Galaxy in the constellation Virgo

NGC 5134 is a spiral galaxy in the constellation of Virgo. Its velocity with respect to the cosmic microwave background is 2061±21 km/s, which corresponds to a Hubble distance of 30.40 ± 2.15 Mpc. However, 20 non-redshift measurements give a much closer mean distance of 8.746 ± 1.206 Mpc. It was discovered by German-British astronomer William Herschel on 10 March 1785.

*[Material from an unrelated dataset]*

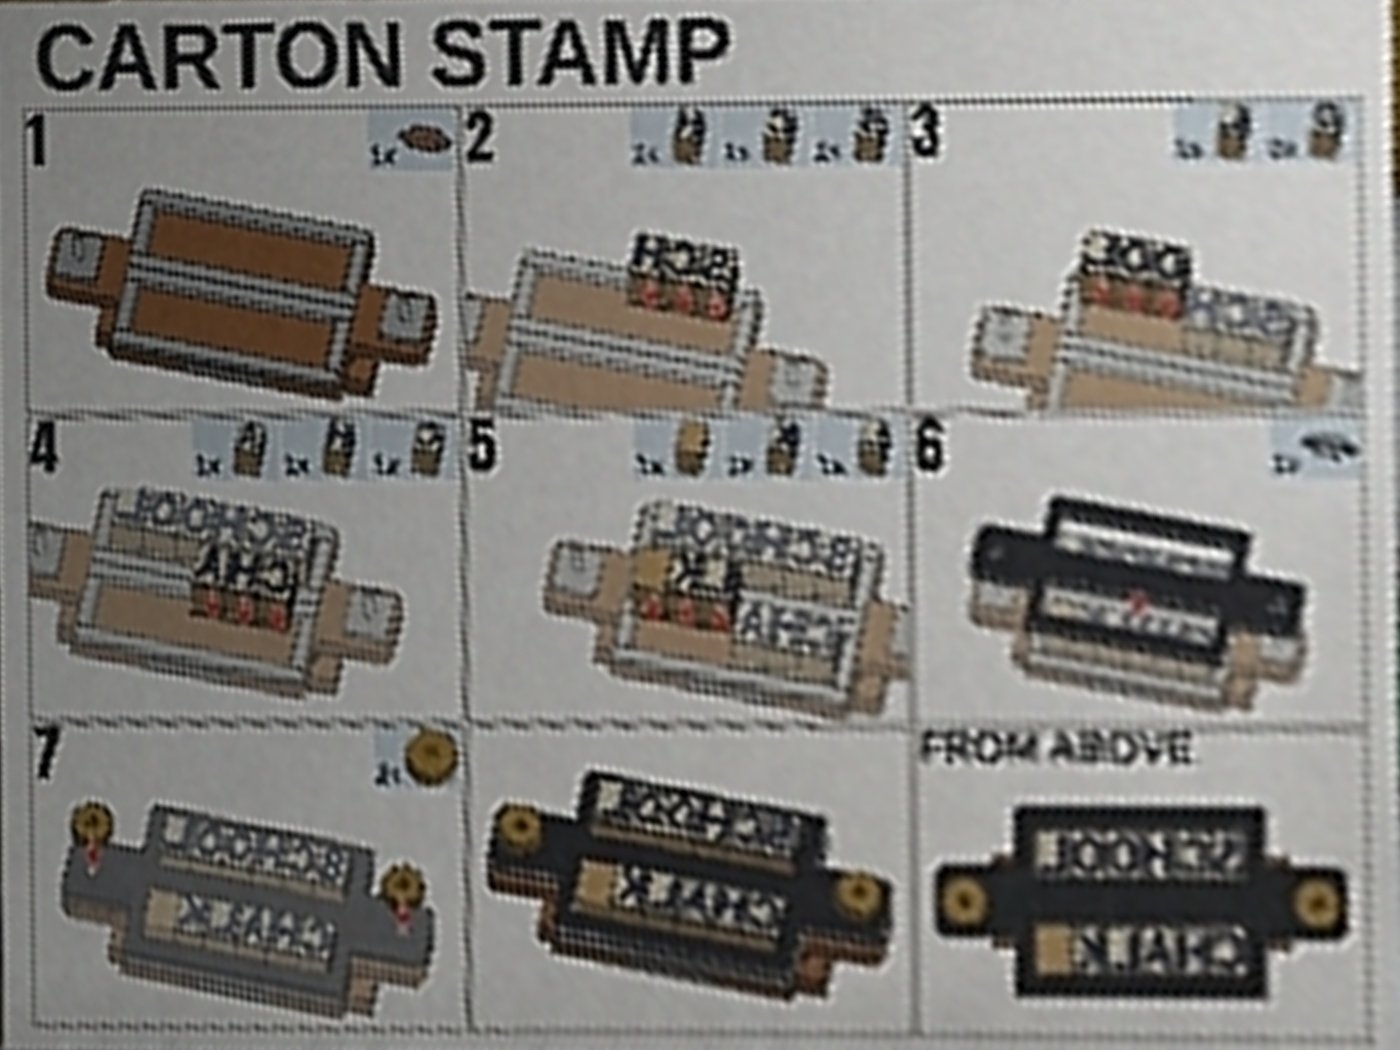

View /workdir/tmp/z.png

NGC 5134 has a possible active galactic nucleus, i.e. it has a compact region at the center of a galaxy that emits a significant amount of energy across the electromagnetic spectrum, with characteristics indicating that this luminosity is not produced by the stars.

==NGC 5084 Group==
NGC 5134 is a member of the NGC 5084 group (also known as LGG 345). This group contains five galaxies, including NGC 5084, NGC 5087, ESO 576-50, ESO 576-40.